THE BARRIO BROTHERS vs. AMERICAN MALES (in the Match of the Week)
Riggs leads a USA chant against the Barrios, who are deeply offended on behalf of whatever country they’re representing this week under this particular gimmick. Riggs goes deep into the well, and pulls out some dropkicks. Bagwell splashes Ricky for a quick 2. Fidel lumbers around like a human version of an aging bowling ball, and sells a series of moves by moving his lips slightly. Ricky gets in a single throat thrust against Bagwell prompting a very loud USA chant, because, as always, WCW Prime is taped in front of a live studio audience. Fidel tries a running splash, but his run is at the speed of a slow waddle, leaving Bagwell nearly a half hour to get his knees up. If WCW had their wits about them, they’d have had him take a break and grab a sandwich from new sponsor, Jimmy Johns, prior to blocking the move. Ricky misses a top rope elbow, and turns things back over to big sluggy. Bagwell hits a crossbody for 2, but gets dumped leaving Riggs alone 2-on-1. Fidel heads to the top, but axehandles his partner, leaving him prone to a double dropkick and the Males win at 6:24. *
Just one more show until ... it happens. I’m taking creative solutions (but not THE Ultimate Solution) to find excuses as to why I couldn’t recap the show – please submit your best ideas and the winner gets to recap it instead.

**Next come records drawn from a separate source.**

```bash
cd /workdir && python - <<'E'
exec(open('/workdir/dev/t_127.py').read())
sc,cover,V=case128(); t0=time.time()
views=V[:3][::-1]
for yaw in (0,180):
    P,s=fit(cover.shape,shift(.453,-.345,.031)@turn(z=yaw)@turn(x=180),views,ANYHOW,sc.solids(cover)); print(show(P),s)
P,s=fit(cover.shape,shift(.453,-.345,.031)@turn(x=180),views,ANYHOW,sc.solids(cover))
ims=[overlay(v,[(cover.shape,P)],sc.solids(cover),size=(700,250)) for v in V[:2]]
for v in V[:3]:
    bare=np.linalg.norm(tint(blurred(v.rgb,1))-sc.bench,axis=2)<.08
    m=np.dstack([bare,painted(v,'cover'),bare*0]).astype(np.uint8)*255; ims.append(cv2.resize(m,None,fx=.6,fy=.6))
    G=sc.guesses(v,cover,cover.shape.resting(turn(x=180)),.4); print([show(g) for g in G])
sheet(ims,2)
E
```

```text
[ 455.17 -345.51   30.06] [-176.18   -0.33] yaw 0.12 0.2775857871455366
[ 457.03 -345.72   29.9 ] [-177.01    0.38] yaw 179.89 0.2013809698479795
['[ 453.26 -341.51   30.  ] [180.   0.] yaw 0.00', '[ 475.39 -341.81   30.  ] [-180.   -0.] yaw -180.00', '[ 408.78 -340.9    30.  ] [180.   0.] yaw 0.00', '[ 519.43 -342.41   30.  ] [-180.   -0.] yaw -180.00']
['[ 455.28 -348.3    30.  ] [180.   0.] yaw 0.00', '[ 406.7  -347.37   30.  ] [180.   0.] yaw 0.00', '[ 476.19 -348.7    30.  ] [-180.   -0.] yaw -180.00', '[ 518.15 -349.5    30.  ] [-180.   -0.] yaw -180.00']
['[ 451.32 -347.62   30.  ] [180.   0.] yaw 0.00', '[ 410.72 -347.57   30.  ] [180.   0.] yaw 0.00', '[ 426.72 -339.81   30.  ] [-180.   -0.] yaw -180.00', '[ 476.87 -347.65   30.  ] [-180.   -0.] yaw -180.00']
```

See you Saturday for the aptly named Saturday Night.
Originally posted by cbgbBut the week before the pay-per-view, we’re given the final selling point ... when out walks Robert Patrick who played “Rome” in The Marine, and Aiden Gillen who was “Miles Jackson” in 12 Rounds.
8:2 handicap match. Only way I see Cena losing is if Orton turns on him and Orton gets pinned. Otherwise, Five Moves of Doom, and The Champ Is Still Here.
Hogan though, is no John Cena, so I am nervous about this match. I originally assumed that Arn was going to pin Hogan for a third time and End Hulkamania Forever, but now that Pillman is back in the fold, my prediction is that Pillman will get Hogan the victory over Sulivan, and Hogan/Savage/Pillman/BOOTY will form the Four Hulkmen.
What is the point of the Barrio Brothers? Have they ever won? Did they used to be relevant?
After a dramatic coma angle years back, Shark Boy awoke doing a PERFECT imitation of Stone Cold and ran with it. It gave him a popularity in TNA he hadn't enjoyed before. "And that's the fishing line cuz Shark Boy said so."